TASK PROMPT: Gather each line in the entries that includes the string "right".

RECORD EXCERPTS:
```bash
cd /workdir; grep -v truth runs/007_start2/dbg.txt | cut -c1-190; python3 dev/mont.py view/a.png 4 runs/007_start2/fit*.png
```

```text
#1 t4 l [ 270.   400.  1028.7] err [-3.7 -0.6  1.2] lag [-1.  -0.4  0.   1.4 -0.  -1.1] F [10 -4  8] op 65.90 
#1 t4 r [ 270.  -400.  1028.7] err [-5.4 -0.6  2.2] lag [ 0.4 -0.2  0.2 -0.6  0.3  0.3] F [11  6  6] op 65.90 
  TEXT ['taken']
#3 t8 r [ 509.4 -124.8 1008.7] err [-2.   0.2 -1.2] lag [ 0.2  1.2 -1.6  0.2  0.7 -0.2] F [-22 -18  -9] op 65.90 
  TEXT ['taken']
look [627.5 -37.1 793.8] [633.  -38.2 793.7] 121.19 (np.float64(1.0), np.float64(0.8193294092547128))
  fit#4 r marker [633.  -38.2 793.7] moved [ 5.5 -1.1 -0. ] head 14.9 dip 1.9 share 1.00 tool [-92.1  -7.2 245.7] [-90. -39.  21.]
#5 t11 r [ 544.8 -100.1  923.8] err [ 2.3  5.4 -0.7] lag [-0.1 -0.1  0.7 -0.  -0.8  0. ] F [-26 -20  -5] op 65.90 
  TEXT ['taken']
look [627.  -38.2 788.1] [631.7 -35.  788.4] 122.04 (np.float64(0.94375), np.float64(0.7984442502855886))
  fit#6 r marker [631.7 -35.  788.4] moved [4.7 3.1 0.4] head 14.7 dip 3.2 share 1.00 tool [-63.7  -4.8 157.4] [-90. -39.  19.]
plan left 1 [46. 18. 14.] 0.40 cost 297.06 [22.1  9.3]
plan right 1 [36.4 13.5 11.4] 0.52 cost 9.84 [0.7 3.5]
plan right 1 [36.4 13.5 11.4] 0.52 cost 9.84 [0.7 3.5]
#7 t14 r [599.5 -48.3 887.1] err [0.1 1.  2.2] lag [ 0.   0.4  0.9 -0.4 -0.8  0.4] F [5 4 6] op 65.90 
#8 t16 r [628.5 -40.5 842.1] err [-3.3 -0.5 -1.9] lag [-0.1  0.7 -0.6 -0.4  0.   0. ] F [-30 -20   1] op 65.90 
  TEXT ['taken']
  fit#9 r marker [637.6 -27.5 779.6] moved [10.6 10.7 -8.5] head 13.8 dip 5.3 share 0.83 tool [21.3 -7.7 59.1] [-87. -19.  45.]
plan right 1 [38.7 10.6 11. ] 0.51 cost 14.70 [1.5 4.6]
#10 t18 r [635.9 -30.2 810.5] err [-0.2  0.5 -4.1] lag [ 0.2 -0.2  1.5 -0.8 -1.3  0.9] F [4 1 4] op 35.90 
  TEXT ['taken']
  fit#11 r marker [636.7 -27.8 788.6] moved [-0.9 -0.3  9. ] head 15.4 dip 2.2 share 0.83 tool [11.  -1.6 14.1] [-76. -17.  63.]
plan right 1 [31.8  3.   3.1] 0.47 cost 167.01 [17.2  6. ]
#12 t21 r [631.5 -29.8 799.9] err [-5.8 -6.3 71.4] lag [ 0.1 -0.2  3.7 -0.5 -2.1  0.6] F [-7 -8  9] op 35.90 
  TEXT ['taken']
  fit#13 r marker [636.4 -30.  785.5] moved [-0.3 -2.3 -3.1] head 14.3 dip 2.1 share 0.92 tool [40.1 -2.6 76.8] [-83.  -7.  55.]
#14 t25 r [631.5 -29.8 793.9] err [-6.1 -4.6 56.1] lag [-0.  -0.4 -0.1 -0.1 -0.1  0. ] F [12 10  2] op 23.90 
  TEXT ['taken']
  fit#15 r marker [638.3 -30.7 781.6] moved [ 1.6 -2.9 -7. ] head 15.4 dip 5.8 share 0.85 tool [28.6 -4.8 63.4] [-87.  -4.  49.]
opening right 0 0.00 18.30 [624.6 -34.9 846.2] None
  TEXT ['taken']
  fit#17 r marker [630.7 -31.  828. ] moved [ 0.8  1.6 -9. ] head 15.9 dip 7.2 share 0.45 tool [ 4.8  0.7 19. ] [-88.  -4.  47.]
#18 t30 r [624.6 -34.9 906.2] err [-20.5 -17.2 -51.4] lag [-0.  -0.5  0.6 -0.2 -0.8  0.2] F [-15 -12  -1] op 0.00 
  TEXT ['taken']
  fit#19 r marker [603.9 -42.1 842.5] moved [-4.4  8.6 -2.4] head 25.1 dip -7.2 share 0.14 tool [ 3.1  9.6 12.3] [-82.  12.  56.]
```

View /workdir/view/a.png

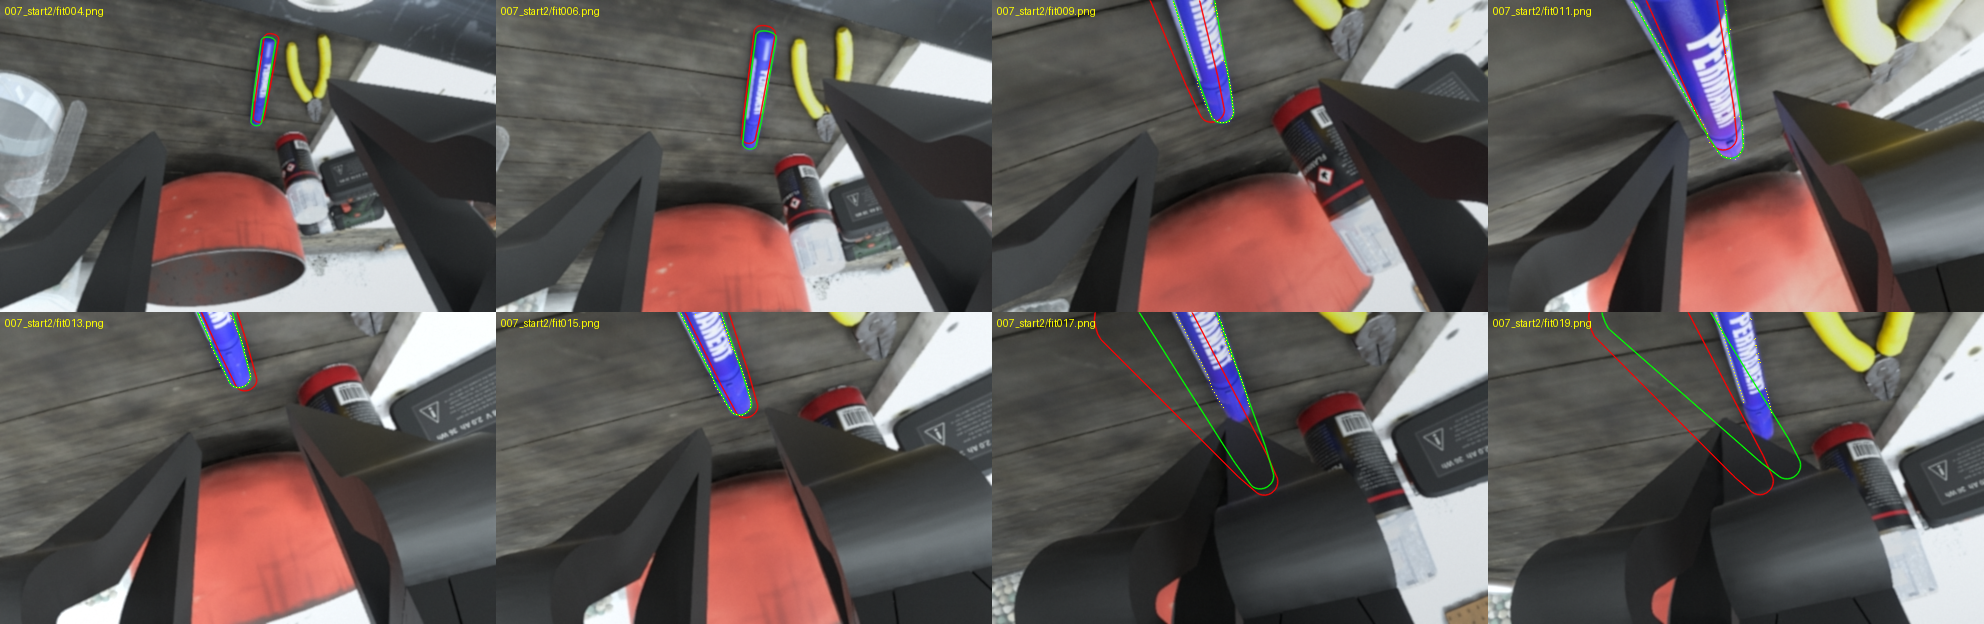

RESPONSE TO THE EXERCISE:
plan right 1 [36.4 13.5 11.4] 0.52 cost 9.84 [0.7 3.5]
plan right 1 [36.4 13.5 11.4] 0.52 cost 9.84 [0.7 3.5]
plan right 1 [38.7 10.6 11. ] 0.51 cost 14.70 [1.5 4.6]
plan right 1 [31.8  3.   3.1] 0.47 cost 167.01 [17.2  6. ]
opening right 0 0.00 18.30 [624.6 -34.9 846.2] None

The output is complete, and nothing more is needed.